Editorial Roundup: Mississippi

Greenwood Commonwealth. February 20, 2024.

Editorial: Keep An Eye On These Three Bills

We’ll know in a couple of weeks, specifically by a March 5 deadline, how serious Mississippi lawmakers are about addressing the problems of unwanted pregnancies and holding mentally ill people in county jails.

Pregnancies first. Rep. Beckie Currie, R-Brookhaven, has introduced a bill that would require the state Department of Health to have a nurse practitioner at every county’s health department at least one day a week in order to provide or prescribe contraceptives. Patients would pay based on their income.

House Bill 32 would authorize nurse practitioners to provide contraceptives or information about them to any minor who is a parent, who is married, who has the consent of a parent or guardian, or who has been referred for the service by specific workers including a physician, nurse practitioner or a clergyman. Right now only physicians can provide the contraceptives.

Currie’s bill died in a House committee last year. It deserves consideration. It recognizes that the state’s budget cuts to its county health departments have reduced medical care in many of Mississippi’s rural counties. If approved, it should give women a better chance to get medical clearance to prevent a pregnancy.

It is true that abstention is the best contraceptive available, but the Legislature and health officials must deal with the world we live in, not the one we wish we had.

Having a nurse practitioner at a health department once a week isn’t a perfect solution, but it’s a start. Mississippi won its abortion case at the U.S. Supreme Court in 2022 and has imposed much stricter laws on abortion than were in place under the Roe vs. Wade ruling.

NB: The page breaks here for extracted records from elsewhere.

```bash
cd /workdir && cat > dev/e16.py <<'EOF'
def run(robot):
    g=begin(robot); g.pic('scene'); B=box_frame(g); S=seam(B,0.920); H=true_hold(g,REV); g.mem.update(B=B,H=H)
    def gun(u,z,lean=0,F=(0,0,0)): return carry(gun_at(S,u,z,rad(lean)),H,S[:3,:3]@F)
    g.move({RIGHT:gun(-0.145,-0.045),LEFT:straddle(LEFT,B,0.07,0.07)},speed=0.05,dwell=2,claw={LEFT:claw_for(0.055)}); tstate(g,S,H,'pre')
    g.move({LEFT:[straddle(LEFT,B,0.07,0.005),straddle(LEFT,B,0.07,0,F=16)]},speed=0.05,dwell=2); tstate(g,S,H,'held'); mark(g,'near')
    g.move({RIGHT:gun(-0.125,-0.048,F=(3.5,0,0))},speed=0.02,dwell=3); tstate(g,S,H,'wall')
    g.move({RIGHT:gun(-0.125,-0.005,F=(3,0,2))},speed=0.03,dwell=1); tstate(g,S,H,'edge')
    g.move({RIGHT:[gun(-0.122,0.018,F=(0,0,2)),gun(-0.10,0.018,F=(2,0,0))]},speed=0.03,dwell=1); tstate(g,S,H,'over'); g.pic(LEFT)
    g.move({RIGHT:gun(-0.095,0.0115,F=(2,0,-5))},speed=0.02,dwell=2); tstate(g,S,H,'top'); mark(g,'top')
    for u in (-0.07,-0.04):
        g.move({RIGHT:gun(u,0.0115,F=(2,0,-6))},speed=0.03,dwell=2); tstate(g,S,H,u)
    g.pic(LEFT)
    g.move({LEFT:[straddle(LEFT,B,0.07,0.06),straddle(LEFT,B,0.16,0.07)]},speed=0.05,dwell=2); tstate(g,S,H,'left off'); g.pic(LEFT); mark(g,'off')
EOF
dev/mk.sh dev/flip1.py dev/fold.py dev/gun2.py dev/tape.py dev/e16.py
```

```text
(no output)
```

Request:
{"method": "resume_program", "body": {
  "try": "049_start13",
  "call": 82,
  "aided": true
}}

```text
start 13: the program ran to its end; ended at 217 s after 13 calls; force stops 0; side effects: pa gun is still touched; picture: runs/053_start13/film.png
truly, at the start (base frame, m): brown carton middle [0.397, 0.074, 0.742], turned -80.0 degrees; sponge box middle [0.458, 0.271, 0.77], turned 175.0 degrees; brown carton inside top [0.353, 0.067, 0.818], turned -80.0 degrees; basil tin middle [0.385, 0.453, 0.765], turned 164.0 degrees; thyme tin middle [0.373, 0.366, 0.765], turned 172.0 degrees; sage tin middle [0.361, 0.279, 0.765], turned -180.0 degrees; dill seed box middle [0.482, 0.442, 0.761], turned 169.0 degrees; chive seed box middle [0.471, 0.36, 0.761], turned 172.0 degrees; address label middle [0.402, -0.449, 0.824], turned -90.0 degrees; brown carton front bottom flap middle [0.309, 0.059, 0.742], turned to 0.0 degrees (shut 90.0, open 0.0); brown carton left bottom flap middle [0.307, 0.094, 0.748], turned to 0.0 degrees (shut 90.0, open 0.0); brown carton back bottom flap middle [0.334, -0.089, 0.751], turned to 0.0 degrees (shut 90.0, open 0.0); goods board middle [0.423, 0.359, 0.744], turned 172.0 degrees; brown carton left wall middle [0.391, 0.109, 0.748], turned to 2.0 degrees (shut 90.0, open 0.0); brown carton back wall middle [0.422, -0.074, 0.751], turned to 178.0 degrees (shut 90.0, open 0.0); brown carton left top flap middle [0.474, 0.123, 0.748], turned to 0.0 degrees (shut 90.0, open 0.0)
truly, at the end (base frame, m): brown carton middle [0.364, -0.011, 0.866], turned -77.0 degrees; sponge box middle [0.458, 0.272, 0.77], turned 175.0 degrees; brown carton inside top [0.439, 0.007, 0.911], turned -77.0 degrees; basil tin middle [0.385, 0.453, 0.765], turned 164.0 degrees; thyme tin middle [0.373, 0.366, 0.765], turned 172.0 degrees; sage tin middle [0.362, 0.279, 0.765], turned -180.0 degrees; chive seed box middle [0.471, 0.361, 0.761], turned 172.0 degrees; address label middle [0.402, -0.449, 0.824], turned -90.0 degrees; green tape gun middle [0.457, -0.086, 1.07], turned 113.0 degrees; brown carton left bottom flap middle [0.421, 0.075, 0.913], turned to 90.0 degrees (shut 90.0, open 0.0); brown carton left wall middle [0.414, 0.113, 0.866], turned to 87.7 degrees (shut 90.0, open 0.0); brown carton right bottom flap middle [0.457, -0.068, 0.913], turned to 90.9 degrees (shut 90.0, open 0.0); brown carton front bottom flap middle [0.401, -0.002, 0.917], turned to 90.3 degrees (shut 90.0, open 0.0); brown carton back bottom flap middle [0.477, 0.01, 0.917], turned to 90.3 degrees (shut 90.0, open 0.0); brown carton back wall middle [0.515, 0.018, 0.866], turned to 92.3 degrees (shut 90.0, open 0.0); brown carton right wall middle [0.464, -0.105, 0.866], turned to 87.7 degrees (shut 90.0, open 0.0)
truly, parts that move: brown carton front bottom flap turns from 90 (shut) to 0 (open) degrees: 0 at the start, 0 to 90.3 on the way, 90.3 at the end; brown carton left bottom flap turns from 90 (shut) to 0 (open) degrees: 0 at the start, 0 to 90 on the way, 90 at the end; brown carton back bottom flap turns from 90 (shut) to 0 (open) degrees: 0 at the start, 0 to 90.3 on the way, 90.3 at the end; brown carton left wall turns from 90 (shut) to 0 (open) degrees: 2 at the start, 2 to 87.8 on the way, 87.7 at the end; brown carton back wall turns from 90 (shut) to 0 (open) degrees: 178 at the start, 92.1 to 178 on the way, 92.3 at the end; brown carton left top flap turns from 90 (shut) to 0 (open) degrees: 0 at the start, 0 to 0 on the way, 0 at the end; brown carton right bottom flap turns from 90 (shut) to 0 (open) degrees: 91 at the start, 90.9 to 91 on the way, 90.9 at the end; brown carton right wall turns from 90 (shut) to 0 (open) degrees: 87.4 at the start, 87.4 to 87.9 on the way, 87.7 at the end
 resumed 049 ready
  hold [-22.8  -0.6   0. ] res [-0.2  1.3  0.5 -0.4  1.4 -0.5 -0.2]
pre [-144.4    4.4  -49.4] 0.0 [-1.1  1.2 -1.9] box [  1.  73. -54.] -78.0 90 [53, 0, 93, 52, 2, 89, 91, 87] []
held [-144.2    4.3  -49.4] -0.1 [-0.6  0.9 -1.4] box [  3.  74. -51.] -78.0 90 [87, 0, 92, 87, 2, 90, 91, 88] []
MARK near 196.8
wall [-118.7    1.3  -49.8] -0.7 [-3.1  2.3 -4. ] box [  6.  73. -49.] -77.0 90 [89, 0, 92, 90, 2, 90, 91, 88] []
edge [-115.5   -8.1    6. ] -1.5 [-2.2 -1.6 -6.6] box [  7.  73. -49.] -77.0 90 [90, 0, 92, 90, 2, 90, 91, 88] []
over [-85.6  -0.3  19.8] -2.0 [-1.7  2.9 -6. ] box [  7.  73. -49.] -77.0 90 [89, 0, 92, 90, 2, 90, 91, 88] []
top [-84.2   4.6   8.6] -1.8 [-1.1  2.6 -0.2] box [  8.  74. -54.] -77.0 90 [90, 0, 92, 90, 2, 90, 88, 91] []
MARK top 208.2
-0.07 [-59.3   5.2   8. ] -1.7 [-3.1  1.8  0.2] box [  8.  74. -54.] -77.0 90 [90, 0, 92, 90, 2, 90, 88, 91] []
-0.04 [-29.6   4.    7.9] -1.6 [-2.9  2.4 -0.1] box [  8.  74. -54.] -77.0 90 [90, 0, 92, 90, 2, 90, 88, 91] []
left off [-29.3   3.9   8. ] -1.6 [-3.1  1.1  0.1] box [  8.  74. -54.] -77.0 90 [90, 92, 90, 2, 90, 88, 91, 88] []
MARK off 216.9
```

Having done that, the state now should make greater efforts to prevent unwanted pregnancies, which is the reason most women consider abortion. It’s up to Currie to convince lawmakers that rural counties would benefit from this, and that nurse practitioners are qualified to assess these women’s needs.

Now to the mentally ill. Rep. Kevin Felsher, R-Biloxi, has introduced two bills that put greater restrictions on counties when dealing with mentally ill residents who are in the process of being committed by a judge for treatment.

One of Felsher’s bills, according to the Mississippi Today website, would prohibit counties from jailing most patients who are in the commitment process but who face no criminal charges. Jail detentions of up to 72 hours would be allowed if the resident is awaiting transportation to a treatment facility and if a judge rules that detention is necessary for protection.

Felsher’s other bill would require counties to pay for psychiatric care for an indigent resident who has been ordered by a judge into a treatment program if no publicly funded space is available. The bill caps the cost to the county at the Medicaid reimbursement rate, and it prohibits counties from jailing someone simply because they cannot pay for their care.

Felsher is keeping a promise by introducing bills to set stricter limits on the practice of holding mentally ill people in a county jail when there’s nowhere else to keep them. One report in 2023 said this happens to hundreds of people each year in Mississippi.

Aside from a lack of space to hold such patients safely, this problem often involves finances. Time in jail is relatively inexpensive compared to holding someone in a hospital before they are committed for treatment.

But people under consideration for mental health commitment have enough problems. Being held in a jail cannot help them. This practice demands much stricter limitations.